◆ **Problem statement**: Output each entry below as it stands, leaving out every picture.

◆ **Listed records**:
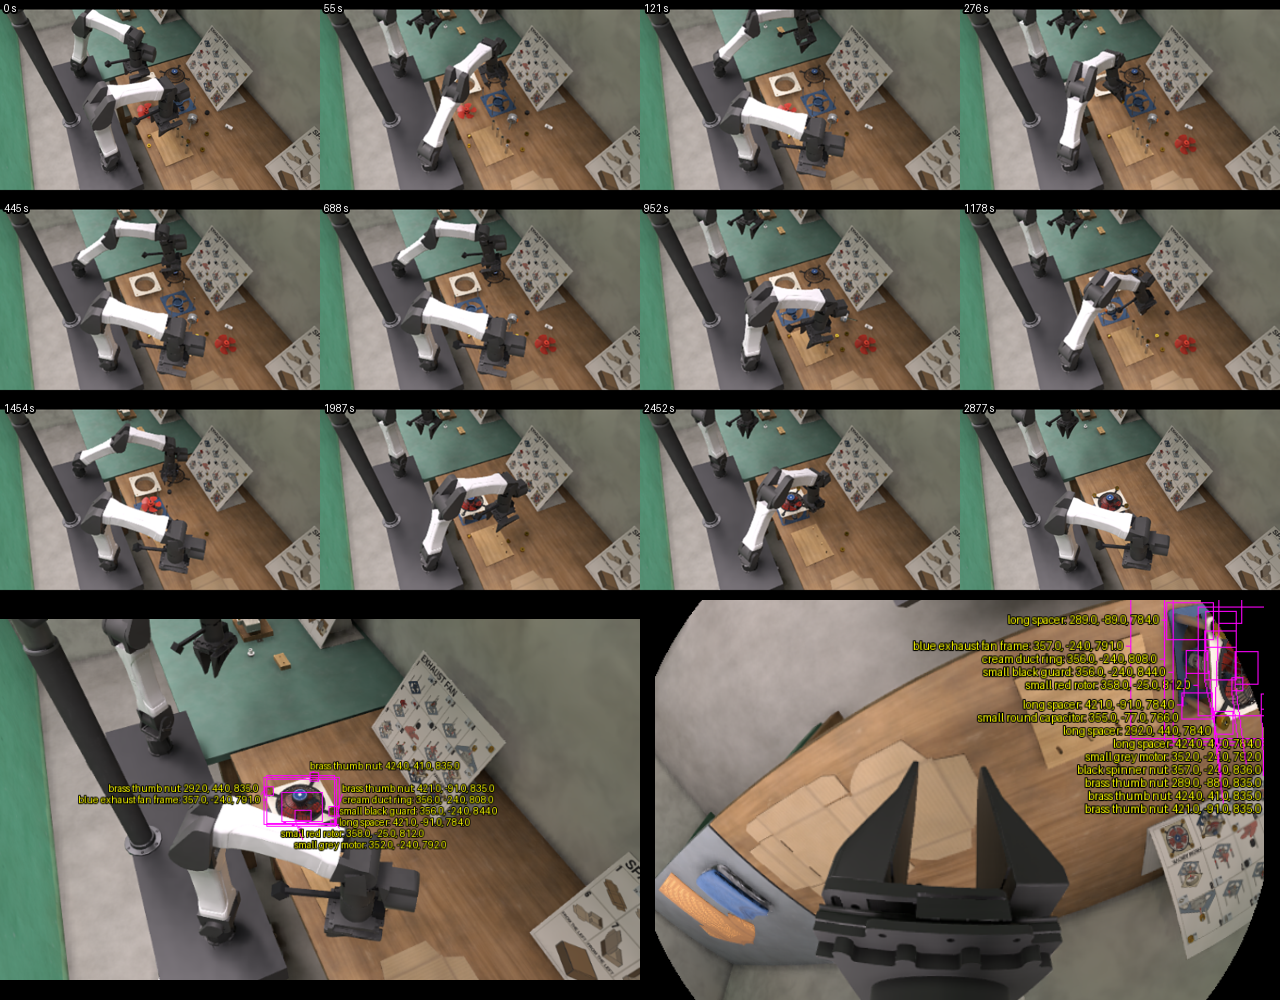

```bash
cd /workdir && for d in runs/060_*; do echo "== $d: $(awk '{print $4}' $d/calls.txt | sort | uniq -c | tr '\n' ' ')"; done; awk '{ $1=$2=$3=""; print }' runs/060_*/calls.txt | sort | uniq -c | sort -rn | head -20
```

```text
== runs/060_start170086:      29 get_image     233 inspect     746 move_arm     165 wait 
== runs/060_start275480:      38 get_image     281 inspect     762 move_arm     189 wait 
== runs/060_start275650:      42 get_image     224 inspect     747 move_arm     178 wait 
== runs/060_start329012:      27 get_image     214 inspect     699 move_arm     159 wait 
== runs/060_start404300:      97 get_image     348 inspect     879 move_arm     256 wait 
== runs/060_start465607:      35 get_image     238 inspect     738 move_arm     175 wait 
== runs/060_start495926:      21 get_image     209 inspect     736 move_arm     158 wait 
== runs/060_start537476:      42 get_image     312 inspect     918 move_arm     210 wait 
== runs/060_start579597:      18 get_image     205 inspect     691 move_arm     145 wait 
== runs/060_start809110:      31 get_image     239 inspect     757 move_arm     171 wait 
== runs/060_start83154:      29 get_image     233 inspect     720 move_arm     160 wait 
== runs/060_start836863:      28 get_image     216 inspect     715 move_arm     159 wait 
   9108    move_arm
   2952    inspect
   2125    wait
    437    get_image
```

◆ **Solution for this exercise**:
```bash
cd /workdir && for d in runs/060_*; do echo "== $d: $(awk '{print $4}' $d/calls.txt | sort | uniq -c | tr '\n' ' ')"; done; awk '{ $1=$2=$3=""; print }' runs/060_*/calls.txt | sort | uniq -c | sort -rn | head -20
```

```text
== runs/060_start170086:      29 get_image     233 inspect     746 move_arm     165 wait 
== runs/060_start275480:      38 get_image     281 inspect     762 move_arm     189 wait 
== runs/060_start275650:      42 get_image     224 inspect     747 move_arm     178 wait 
== runs/060_start329012:      27 get_image     214 inspect     699 move_arm     159 wait 
== runs/060_start404300:      97 get_image     348 inspect     879 move_arm     256 wait 
== runs/060_start465607:      35 get_image     238 inspect     738 move_arm     175 wait 
== runs/060_start495926:      21 get_image     209 inspect     736 move_arm     158 wait 
== runs/060_start537476:      42 get_image     312 inspect     918 move_arm     210 wait 
== runs/060_start579597:      18 get_image     205 inspect     691 move_arm     145 wait 
== runs/060_start809110:      31 get_image     239 inspect     757 move_arm     171 wait 
== runs/060_start83154:      29 get_image     233 inspect     720 move_arm     160 wait 
== runs/060_start836863:      28 get_image     216 inspect     715 move_arm     159 wait 
   9108    move_arm
   2952    inspect
   2125    wait
    437    get_image
```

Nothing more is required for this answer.